Something that might work just as well, is just to try to vectorize as much as possible instead. I’ve been looking at tech.v2.tensor, and I have a hypothesis that it might be better to just focus on faster storage.


This is really what I’m trying to do. I just want to do it by passing a seed around, instead of passing a bunch of numbers around, to reduce communication overhead. And I’m exploring ways to have the work done by each thread be deterministic from a single global seed.

Following, it makes sense to look at how to combine the results, without having to have too much overhead. One solution could be to put the data into buckets on the way back, so that instead of all sampled values, you get the number of values in the range (0.01, 0.02), the number of values in the range (0.02, 0.03), and so on.

Teodor

The big question here is how you will make sure to serialize the assignment of SplittableRandom instances to bundles of work, which in turn depends on how you are processing the bundles.
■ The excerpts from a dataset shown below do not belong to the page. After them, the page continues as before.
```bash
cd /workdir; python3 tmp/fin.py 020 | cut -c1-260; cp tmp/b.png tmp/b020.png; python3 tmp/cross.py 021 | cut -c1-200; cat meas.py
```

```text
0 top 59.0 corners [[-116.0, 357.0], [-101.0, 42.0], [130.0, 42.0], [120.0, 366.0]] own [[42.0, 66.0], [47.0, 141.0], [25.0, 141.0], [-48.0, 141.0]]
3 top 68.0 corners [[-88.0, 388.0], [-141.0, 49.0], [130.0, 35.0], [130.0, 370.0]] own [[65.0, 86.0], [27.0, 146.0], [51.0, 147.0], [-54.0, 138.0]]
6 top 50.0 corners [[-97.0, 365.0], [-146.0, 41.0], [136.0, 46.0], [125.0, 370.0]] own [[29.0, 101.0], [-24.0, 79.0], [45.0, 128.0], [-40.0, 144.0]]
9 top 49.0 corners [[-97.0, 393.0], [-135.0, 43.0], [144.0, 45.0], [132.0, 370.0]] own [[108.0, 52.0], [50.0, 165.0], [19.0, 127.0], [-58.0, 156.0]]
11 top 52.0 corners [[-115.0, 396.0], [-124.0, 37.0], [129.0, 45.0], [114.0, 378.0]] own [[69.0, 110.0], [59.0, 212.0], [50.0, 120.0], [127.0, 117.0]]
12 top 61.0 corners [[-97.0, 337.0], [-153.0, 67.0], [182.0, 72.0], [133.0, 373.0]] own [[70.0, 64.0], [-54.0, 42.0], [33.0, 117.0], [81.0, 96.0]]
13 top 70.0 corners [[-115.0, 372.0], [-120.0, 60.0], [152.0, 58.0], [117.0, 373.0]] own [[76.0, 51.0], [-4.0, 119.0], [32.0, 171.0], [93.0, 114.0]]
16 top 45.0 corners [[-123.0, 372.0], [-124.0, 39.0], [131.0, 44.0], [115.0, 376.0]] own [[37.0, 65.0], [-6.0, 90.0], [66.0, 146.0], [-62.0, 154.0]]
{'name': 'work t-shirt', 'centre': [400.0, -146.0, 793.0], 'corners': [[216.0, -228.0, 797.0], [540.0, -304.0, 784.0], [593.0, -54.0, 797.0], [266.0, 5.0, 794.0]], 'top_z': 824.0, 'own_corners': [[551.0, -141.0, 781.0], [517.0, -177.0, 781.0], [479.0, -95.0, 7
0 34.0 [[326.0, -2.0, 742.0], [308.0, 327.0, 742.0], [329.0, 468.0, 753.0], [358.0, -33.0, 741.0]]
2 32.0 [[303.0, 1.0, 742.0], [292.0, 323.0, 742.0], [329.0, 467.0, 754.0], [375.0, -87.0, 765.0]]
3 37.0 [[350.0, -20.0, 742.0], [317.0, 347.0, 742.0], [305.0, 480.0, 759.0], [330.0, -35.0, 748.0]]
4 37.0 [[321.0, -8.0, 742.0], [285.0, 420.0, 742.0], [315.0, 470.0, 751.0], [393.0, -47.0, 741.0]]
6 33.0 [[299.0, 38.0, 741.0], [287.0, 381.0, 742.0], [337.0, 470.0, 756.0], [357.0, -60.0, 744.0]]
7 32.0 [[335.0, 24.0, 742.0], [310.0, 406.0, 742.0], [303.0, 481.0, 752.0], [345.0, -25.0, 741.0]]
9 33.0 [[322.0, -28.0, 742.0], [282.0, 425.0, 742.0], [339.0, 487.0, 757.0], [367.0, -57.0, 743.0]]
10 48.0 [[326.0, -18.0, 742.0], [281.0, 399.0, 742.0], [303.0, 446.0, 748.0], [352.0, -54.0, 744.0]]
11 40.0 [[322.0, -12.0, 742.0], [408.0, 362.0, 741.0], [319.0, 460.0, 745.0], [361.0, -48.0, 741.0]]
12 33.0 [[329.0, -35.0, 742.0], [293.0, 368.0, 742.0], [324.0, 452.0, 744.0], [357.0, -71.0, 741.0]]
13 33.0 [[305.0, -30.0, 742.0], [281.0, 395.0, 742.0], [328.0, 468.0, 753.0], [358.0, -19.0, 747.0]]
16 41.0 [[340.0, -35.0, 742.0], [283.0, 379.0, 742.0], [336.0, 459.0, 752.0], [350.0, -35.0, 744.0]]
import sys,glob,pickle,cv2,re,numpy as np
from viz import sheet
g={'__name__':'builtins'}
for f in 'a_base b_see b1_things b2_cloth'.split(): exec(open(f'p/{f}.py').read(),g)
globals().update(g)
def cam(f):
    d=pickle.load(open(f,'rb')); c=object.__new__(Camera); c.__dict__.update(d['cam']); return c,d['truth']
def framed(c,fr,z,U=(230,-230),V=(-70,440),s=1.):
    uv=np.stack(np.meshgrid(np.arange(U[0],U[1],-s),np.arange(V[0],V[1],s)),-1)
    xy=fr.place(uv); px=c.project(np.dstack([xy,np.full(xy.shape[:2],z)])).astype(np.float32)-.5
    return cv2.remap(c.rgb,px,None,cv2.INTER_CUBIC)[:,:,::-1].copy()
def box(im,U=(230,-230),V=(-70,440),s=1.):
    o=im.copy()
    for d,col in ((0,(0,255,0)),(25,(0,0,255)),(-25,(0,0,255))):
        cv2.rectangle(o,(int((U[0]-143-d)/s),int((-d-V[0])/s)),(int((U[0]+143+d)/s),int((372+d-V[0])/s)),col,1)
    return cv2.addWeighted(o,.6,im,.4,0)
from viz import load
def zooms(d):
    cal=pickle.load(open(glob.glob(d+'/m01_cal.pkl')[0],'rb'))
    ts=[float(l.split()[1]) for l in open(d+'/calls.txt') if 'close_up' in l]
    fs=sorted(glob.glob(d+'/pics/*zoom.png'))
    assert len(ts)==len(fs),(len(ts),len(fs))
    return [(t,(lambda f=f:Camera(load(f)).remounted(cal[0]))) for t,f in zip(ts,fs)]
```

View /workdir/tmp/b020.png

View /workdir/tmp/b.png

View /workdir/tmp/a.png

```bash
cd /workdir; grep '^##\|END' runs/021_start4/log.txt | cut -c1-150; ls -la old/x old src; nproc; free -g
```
The thing to avoid here is having the SplittableRandom instance be created by the function called by pmap (or, really, probably some other parallelizer), because you can’t be sure about the order in which the bundles will be processed and thus the order in which those random number generators will be assigned from the stateful parent generator.

If you iterate over your collection of bundles first, assigning seeded random number generators as you go, you’ll get more or less the solution I outlined above, except that you’ll be attaching a generator function rather than a sequence of numbers to each bundle.